I haven’t been sleeping well since returning from Suffolk. I feel more out of control than I have in some time. I’m missing the shape I had carved in another place and I suppose it is only just beginning to sink in that I’m not going back to that life. Yet I am not at a point where I can really begin again in earnest. I am incubating in a frustrating limbo.
Perhaps my anxiety is compounded by the little escape I made there. The lack of reception enforced cold turkey from both social media and the already diminished communications with my husband. I spent the week reading, sleeping early in the cool quiet nights and waking to the sound of birds that are not gulls.
Our trips to the ocean left me with the impression that I had been floating on a tenuous raft in the elements, the thin line between sea, sky and earth barely discernable in places. Carried by the warm breeze. At points I felt almost as if I was dissolving into those moments, not disappearing but becoming part of the breath of things. I took myself off on small explorations, just me and my dog, finding a reassuring quiet in myself.
Now I feel stifled in the night, glare of a single street lamp and a window open, yet still the room feels airless with these walls raised up all around. I long to take night walks but feel a responsibility to lay here and try to sleep.
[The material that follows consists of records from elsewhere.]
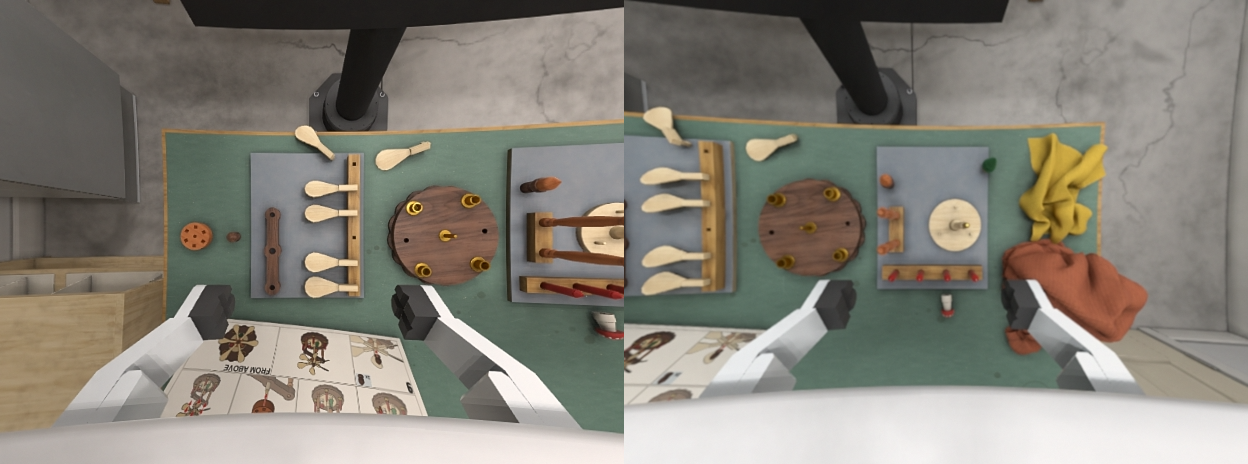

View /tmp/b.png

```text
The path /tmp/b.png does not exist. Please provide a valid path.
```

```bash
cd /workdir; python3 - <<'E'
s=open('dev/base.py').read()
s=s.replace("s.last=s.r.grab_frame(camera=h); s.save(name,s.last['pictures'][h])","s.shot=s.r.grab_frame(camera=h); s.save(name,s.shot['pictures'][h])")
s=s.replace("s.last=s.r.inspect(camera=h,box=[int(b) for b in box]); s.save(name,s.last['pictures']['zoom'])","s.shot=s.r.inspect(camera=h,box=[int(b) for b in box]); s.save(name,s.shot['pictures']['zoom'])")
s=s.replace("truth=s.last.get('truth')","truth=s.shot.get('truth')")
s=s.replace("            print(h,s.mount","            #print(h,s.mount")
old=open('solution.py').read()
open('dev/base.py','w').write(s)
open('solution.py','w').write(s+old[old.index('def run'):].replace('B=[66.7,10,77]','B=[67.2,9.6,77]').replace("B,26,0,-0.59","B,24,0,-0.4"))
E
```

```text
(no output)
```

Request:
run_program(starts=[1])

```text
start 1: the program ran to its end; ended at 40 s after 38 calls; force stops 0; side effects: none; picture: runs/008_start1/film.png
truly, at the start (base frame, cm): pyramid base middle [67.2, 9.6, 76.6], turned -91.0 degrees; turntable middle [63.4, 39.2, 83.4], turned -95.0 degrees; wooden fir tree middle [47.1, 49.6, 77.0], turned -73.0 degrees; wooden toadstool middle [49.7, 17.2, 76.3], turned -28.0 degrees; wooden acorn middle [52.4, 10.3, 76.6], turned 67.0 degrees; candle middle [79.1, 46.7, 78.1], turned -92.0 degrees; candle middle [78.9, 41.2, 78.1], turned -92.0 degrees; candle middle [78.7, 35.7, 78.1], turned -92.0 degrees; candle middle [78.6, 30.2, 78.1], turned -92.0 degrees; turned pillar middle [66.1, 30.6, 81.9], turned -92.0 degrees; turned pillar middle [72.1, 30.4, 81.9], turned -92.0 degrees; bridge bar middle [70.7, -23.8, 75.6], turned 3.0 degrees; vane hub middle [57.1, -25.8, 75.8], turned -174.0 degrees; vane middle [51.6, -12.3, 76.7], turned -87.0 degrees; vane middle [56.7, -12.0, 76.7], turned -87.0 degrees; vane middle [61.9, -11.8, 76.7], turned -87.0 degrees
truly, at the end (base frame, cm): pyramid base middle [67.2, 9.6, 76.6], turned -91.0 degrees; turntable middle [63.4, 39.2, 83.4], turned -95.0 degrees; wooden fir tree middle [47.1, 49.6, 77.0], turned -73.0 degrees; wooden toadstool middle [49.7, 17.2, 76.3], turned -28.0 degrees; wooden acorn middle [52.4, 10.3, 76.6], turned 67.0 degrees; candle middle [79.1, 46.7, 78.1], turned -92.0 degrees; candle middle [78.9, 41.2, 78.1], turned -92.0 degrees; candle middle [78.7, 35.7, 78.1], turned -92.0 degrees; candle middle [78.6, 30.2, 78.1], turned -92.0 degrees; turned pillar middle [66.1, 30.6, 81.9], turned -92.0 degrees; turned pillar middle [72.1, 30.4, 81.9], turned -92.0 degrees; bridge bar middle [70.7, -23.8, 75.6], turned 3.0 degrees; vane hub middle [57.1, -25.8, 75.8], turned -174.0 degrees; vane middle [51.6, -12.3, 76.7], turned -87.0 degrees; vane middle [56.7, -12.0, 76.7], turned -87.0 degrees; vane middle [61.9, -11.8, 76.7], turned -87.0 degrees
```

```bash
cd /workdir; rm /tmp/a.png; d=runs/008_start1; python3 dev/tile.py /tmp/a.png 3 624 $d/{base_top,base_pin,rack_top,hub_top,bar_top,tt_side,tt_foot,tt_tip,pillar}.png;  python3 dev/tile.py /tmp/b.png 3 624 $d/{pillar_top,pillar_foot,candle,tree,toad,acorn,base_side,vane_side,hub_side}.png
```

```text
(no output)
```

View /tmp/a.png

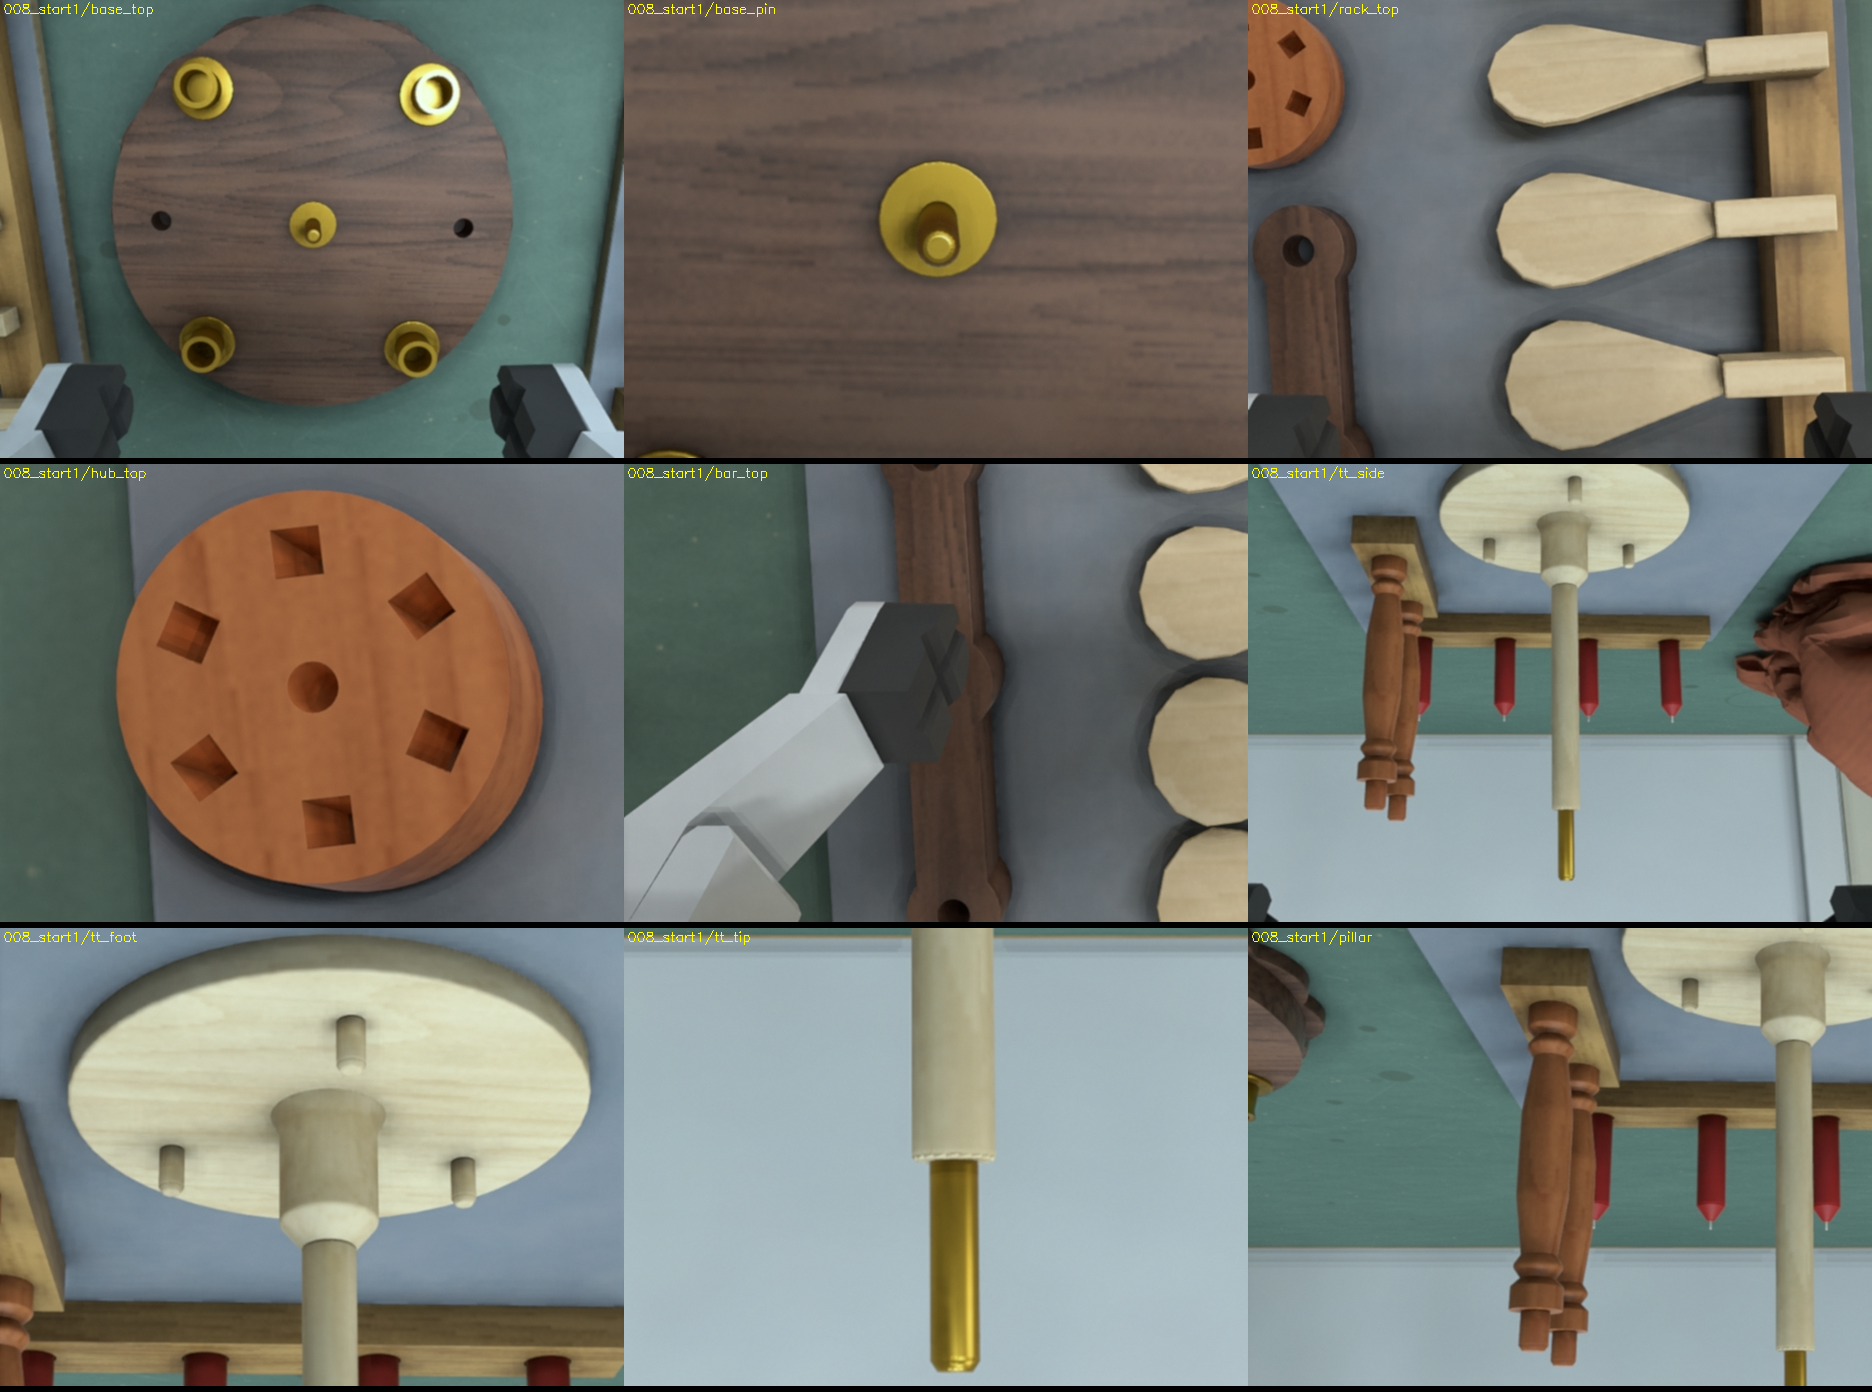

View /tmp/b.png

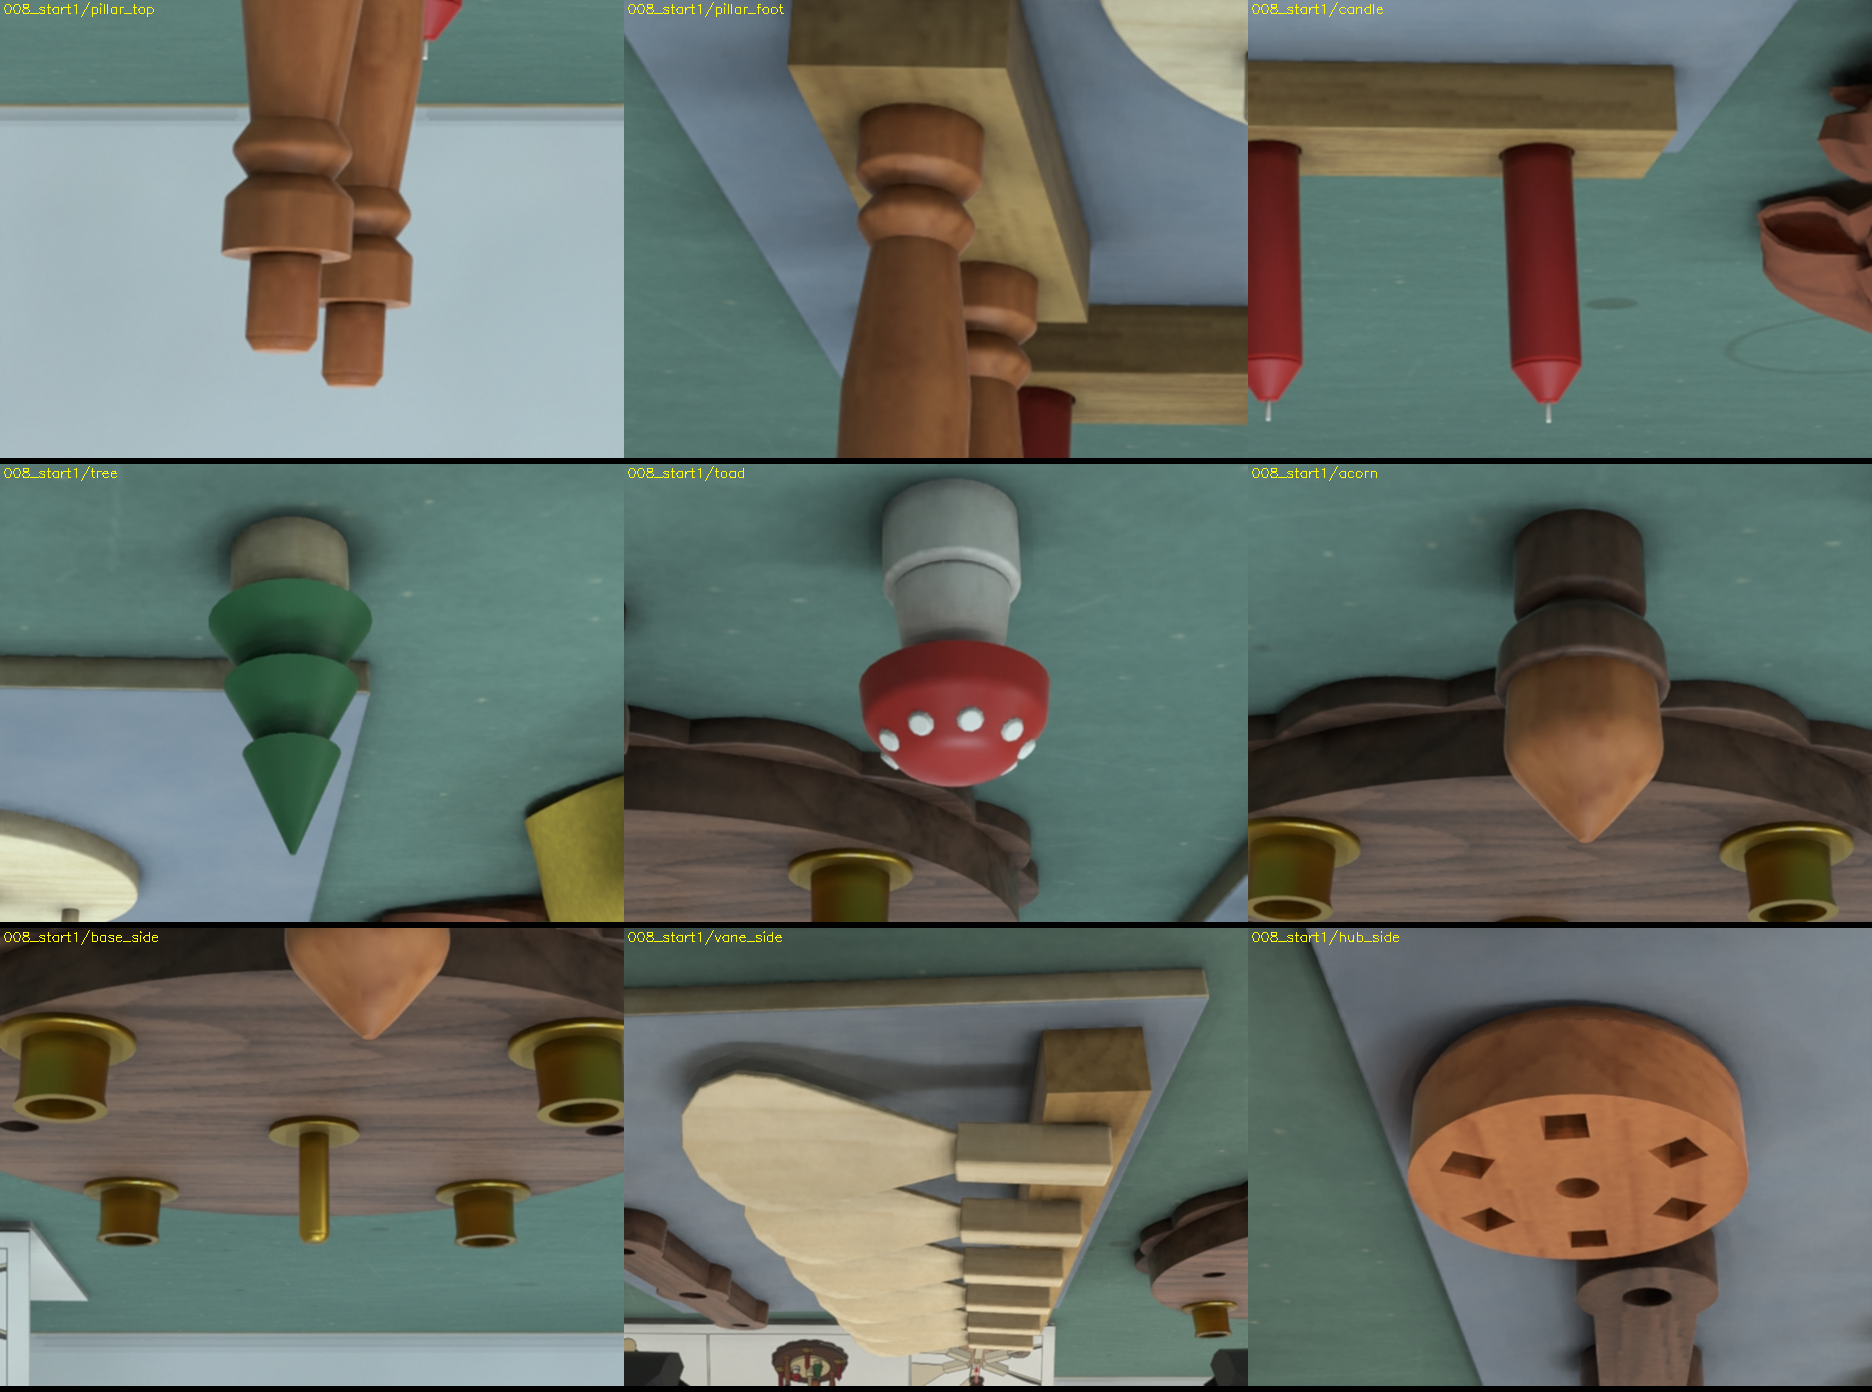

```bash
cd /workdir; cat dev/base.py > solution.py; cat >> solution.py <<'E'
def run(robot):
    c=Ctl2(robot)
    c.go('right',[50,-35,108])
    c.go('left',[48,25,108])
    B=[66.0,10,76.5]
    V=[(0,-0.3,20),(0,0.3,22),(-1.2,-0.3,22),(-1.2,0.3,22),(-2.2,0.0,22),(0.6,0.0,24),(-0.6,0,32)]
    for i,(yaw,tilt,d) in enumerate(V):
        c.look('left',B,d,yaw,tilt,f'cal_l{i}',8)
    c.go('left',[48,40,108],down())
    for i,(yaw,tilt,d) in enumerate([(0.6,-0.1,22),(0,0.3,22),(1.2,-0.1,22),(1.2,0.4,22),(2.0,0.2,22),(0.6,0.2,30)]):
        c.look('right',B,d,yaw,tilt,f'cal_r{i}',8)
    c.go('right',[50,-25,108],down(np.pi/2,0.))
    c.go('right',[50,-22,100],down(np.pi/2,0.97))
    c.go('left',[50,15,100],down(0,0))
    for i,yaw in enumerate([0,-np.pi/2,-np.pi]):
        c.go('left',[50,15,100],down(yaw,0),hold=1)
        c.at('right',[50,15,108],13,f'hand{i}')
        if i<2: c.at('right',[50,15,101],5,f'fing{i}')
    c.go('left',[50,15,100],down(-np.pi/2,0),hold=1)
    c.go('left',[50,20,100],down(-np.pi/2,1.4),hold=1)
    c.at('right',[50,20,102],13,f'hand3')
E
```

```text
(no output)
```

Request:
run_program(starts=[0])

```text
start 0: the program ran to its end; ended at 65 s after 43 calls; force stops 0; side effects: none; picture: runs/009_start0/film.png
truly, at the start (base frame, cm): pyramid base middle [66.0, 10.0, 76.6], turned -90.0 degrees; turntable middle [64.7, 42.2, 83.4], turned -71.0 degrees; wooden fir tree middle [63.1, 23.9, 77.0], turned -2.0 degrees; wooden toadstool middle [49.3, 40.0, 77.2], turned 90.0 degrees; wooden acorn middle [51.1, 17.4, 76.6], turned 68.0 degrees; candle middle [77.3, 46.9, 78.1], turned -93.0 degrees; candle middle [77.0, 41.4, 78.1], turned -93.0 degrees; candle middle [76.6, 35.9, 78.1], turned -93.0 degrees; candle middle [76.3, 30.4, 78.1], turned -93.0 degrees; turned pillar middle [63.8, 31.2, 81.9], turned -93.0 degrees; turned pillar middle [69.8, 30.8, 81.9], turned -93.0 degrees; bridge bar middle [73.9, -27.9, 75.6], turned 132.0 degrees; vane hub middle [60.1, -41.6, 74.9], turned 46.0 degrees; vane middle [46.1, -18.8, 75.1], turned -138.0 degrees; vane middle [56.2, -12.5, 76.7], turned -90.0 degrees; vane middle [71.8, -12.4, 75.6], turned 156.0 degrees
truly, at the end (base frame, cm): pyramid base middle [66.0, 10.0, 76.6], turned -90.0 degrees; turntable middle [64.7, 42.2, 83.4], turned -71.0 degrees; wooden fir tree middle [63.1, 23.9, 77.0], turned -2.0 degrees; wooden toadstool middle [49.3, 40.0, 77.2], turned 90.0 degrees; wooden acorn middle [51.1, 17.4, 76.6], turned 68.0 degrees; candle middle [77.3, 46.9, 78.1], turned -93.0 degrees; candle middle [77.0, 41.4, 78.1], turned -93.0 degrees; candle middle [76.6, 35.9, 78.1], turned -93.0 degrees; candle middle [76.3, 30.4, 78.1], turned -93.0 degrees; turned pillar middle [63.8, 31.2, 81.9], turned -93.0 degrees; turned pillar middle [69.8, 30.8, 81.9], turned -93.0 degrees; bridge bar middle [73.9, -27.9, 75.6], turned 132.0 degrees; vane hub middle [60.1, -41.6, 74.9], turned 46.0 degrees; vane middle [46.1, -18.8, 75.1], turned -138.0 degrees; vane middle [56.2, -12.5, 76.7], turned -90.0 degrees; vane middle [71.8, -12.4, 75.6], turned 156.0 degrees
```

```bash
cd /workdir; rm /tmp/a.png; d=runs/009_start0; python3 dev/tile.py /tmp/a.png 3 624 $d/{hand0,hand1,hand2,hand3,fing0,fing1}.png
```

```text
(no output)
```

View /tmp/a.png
Clamping shut my eyelids while I still see the shape of the bedroom. Feel my eyes flicker behind them as I think and think and think. And in the morning I am so tired from this constant restless repose that I can barely drag myself from the bed to “Do”. But I must…
And Boudicca, Ursula Kemp, the Yellow Girl. They have fallen very quiet these last two weeks. But I keep a keen ear to that open window and wait for the gentle rasp of one of my muses to creep into this fitful sleep pattern and wake me with a jolt to shock me back into a joyful effortless process of making as the ideas come thick and fast rather than needing to be spooned out with a sieve.